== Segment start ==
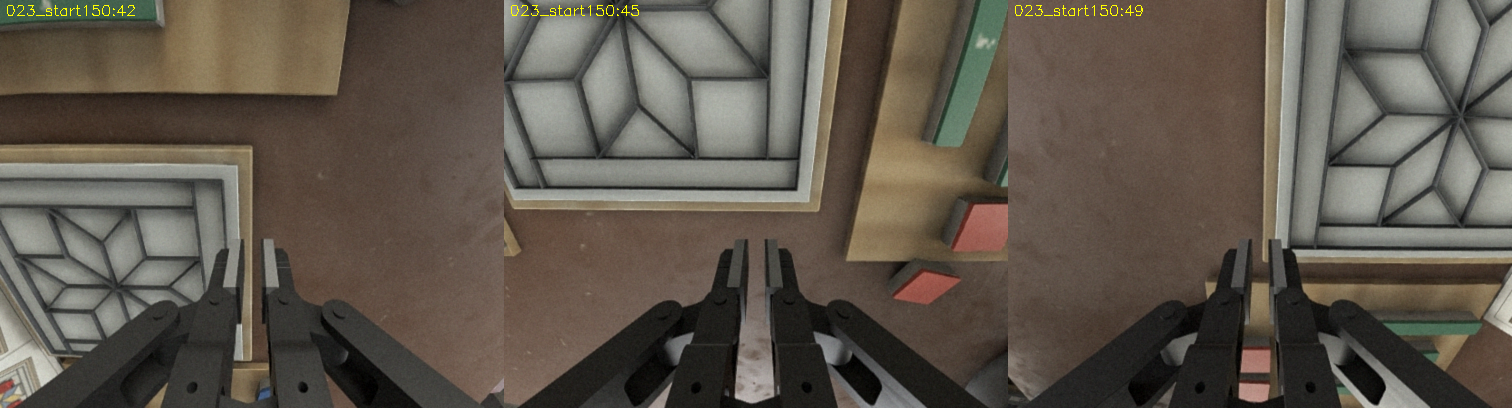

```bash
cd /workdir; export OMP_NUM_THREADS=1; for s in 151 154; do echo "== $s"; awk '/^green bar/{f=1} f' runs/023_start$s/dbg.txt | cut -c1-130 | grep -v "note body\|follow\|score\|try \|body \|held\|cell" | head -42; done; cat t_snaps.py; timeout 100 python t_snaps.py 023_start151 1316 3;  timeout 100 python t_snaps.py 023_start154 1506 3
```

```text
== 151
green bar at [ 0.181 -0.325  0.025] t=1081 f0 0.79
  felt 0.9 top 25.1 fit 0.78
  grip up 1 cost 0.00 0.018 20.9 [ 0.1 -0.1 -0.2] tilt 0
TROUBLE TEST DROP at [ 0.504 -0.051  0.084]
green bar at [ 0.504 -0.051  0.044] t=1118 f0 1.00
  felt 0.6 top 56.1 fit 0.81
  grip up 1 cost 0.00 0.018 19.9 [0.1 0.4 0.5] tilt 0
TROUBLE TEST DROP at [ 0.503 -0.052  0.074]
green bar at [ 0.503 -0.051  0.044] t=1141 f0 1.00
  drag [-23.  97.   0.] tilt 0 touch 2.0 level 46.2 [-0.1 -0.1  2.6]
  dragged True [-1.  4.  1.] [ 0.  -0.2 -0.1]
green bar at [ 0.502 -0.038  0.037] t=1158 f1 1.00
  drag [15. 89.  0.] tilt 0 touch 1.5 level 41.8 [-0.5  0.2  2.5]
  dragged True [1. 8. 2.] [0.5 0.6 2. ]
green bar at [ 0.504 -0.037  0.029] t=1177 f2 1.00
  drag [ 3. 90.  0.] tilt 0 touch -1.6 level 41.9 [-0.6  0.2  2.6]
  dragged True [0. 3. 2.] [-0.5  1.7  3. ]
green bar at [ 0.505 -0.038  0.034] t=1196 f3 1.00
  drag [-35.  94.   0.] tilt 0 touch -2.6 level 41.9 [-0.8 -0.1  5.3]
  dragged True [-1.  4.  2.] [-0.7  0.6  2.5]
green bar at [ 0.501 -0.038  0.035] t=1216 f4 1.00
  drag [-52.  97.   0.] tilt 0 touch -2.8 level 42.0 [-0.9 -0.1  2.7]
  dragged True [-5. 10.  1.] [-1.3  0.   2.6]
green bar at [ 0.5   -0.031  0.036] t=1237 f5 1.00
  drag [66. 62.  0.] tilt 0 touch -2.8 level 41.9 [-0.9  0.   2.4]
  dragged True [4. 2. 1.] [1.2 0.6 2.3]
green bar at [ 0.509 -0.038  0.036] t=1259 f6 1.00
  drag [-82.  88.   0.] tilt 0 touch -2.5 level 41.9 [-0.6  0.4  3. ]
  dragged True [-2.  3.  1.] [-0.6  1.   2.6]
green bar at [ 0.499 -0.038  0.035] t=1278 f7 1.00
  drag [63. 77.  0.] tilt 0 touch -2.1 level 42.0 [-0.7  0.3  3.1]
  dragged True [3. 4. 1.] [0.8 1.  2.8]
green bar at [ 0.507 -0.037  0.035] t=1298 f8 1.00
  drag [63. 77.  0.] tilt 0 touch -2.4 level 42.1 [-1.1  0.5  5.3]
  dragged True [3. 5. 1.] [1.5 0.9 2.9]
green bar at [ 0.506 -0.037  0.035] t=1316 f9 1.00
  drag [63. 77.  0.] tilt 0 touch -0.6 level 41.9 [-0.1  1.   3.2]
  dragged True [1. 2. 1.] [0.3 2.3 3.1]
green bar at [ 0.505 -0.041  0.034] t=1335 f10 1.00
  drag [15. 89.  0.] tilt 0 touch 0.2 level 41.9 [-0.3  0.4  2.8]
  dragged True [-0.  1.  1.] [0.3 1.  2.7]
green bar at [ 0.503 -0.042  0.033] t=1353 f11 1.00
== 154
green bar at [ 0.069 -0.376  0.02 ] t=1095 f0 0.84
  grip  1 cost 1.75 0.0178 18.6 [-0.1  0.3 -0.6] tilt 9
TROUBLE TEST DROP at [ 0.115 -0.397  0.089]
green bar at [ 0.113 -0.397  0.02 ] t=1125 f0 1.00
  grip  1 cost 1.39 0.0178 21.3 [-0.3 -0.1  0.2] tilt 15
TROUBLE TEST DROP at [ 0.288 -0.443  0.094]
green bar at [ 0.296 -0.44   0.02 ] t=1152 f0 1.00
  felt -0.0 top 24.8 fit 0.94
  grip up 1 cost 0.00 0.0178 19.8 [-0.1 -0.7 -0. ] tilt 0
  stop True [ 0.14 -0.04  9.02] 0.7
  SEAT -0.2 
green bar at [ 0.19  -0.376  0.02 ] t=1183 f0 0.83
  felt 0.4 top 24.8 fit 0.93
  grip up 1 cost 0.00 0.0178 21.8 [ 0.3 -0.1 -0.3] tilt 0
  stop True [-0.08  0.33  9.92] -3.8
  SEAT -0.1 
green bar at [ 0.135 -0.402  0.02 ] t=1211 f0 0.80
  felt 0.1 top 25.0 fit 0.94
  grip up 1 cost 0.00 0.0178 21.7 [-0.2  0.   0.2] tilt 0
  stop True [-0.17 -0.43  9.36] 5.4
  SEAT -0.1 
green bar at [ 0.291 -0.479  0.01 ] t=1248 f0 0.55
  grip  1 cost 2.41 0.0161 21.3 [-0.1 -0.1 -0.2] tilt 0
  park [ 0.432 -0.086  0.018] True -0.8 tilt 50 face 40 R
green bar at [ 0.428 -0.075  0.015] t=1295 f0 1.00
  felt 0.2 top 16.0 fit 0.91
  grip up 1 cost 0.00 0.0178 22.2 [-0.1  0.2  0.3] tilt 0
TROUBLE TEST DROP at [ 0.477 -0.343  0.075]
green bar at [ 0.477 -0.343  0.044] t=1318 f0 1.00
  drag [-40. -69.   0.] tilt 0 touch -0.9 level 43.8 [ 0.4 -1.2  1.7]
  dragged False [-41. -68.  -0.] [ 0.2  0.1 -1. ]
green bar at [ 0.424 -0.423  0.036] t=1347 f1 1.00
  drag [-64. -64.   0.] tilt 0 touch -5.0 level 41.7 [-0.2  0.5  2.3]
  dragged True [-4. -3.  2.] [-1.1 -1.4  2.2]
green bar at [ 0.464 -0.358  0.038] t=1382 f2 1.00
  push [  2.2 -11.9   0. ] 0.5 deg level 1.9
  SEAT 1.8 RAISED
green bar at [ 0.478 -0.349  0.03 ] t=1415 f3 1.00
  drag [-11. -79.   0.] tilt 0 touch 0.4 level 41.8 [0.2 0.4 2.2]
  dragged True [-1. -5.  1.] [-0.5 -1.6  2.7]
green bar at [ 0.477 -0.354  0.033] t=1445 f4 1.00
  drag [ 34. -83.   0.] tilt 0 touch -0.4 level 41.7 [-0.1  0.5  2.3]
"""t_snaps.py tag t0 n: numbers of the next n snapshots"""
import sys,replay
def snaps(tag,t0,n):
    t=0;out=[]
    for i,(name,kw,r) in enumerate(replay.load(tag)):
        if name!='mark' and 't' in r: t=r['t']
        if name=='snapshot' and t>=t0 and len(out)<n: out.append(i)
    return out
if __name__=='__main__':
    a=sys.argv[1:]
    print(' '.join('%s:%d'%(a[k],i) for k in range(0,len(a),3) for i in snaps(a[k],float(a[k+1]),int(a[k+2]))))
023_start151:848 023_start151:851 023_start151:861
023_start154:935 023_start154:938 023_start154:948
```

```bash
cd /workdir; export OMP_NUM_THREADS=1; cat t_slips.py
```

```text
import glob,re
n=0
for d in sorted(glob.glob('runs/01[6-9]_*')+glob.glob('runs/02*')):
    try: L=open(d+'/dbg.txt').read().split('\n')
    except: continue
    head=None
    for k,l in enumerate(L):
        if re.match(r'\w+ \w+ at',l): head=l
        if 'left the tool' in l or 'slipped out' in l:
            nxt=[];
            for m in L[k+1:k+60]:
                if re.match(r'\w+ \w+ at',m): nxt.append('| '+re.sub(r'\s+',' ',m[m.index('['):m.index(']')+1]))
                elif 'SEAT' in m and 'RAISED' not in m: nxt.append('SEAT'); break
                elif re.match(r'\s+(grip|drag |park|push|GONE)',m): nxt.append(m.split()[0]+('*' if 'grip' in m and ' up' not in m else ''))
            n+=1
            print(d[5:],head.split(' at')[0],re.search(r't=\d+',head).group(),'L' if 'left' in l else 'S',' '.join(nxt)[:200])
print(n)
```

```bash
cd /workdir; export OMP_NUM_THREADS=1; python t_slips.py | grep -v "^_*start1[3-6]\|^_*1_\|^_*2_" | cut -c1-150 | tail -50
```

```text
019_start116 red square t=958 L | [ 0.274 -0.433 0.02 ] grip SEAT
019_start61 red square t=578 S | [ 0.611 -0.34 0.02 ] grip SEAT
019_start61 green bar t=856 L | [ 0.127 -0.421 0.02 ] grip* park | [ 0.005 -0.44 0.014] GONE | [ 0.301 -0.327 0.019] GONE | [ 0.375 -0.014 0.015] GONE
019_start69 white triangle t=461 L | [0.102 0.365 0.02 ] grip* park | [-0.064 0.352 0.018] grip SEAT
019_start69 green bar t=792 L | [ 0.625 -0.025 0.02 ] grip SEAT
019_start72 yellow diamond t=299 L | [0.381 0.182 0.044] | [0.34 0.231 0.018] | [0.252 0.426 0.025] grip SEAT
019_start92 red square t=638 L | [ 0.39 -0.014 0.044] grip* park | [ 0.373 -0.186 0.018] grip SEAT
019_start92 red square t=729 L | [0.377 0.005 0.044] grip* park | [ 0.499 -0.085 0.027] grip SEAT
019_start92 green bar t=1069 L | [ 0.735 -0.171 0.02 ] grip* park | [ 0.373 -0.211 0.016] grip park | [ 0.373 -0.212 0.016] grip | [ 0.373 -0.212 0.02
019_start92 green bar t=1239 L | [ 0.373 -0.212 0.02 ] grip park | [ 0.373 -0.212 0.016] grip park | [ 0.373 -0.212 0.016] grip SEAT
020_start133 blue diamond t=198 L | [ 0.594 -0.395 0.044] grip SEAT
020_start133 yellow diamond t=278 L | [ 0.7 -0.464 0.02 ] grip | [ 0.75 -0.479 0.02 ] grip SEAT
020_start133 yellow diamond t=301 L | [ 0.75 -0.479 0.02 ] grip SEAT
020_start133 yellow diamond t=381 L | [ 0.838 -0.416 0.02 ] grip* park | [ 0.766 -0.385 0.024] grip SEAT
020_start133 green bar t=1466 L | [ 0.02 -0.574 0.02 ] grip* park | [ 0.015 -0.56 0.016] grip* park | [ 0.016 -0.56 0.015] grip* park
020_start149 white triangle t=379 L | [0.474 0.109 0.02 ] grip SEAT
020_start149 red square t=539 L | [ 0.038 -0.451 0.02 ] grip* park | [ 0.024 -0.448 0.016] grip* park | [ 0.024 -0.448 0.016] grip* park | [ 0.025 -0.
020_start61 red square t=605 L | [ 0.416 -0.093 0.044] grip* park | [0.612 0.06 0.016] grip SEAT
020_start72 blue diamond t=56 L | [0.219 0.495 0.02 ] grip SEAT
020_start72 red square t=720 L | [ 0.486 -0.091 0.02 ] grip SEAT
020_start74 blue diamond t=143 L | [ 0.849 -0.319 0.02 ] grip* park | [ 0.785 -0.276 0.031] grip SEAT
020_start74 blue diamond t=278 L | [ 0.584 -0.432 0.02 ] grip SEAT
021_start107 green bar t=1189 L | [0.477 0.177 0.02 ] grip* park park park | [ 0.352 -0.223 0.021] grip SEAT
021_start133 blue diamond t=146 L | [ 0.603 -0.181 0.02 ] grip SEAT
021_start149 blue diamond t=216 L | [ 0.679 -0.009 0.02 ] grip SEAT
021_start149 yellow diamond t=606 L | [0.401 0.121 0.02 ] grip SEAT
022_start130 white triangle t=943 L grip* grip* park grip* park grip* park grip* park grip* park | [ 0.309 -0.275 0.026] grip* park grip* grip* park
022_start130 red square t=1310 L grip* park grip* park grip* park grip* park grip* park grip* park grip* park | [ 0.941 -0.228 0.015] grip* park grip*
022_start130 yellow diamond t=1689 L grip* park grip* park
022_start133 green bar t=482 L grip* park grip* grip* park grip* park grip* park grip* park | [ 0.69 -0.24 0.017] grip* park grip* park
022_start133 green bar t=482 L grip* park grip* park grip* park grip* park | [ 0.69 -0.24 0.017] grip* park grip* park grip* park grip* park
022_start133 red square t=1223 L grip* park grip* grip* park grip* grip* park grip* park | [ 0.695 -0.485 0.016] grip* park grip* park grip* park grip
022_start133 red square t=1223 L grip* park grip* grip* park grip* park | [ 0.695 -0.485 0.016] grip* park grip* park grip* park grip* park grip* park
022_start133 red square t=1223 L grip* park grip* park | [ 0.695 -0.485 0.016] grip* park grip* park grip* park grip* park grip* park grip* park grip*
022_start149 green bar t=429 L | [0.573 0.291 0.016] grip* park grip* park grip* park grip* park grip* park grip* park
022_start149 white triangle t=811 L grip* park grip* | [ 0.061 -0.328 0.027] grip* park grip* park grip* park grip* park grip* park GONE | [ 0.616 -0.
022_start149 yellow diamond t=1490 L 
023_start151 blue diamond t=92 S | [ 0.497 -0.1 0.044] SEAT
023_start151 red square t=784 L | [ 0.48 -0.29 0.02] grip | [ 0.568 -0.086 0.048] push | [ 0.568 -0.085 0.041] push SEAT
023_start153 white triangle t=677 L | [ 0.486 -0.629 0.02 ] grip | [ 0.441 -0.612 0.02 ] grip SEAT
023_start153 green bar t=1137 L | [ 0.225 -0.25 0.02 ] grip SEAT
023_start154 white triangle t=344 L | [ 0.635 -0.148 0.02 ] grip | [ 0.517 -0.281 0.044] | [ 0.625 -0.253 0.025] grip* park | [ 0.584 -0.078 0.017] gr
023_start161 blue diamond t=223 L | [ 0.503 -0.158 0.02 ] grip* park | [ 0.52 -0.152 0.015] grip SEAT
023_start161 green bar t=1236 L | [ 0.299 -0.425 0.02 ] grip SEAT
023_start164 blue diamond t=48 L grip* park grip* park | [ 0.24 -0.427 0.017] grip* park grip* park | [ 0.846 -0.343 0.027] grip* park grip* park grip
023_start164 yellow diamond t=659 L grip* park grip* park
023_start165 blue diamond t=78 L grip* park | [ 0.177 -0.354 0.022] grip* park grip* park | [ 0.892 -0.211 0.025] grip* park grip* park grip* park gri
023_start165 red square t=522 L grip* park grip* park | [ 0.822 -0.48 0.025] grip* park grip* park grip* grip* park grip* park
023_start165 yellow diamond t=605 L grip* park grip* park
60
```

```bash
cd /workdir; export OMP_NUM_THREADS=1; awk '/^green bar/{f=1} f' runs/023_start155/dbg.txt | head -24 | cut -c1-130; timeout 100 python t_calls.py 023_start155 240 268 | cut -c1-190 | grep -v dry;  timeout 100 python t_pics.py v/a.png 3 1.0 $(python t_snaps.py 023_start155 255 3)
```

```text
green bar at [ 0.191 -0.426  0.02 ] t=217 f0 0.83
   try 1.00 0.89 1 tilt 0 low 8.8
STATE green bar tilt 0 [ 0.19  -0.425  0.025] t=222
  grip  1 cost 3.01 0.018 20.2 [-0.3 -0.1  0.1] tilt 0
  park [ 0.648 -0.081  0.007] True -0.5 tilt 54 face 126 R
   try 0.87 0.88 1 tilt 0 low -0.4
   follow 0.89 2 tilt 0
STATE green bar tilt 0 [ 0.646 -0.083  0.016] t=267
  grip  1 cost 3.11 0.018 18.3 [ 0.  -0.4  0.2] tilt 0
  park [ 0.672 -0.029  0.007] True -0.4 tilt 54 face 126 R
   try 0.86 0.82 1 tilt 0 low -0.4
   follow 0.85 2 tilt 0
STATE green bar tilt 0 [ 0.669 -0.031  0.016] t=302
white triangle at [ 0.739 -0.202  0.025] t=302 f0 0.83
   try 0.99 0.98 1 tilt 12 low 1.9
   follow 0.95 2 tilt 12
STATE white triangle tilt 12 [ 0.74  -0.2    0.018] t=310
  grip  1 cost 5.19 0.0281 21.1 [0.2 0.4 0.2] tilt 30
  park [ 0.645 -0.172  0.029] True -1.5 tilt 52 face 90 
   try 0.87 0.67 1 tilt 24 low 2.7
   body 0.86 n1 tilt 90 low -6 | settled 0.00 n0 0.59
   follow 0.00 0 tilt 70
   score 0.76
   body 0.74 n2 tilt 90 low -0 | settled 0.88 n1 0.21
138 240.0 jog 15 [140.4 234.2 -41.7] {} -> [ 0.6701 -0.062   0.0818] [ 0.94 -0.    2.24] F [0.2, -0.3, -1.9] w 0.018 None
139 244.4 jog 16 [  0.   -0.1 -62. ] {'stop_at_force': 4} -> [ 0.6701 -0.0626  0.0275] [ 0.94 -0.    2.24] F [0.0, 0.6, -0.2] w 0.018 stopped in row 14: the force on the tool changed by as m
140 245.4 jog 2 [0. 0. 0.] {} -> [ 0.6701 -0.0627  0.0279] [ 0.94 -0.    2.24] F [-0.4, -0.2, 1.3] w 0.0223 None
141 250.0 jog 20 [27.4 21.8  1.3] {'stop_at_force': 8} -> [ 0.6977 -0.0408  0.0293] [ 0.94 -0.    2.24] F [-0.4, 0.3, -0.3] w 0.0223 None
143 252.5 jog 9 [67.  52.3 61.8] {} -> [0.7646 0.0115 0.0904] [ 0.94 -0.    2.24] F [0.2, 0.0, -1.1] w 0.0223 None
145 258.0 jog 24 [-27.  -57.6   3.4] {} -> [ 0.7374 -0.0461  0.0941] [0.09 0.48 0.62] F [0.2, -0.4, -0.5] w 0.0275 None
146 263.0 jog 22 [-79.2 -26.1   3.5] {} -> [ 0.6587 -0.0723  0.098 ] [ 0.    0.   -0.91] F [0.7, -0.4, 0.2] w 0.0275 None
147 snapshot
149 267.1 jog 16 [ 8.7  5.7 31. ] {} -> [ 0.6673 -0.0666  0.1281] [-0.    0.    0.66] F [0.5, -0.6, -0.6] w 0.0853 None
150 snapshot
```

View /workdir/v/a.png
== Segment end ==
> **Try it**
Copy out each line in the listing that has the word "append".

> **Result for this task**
        if name=='snapshot' and t>=t0 and len(out)<n: out.append(i)
                if re.match(r'\w+ \w+ at',m): nxt.append('| '+re.sub(r'\s+',' ',m[m.index('['):m.index(']')+1]))
                elif 'SEAT' in m and 'RAISED' not in m: nxt.append('SEAT'); break
                elif re.match(r'\s+(grip|drag |park|push|GONE)',m): nxt.append(m.split()[0]+('*' if 'grip' in m and ' up' not in m else ''))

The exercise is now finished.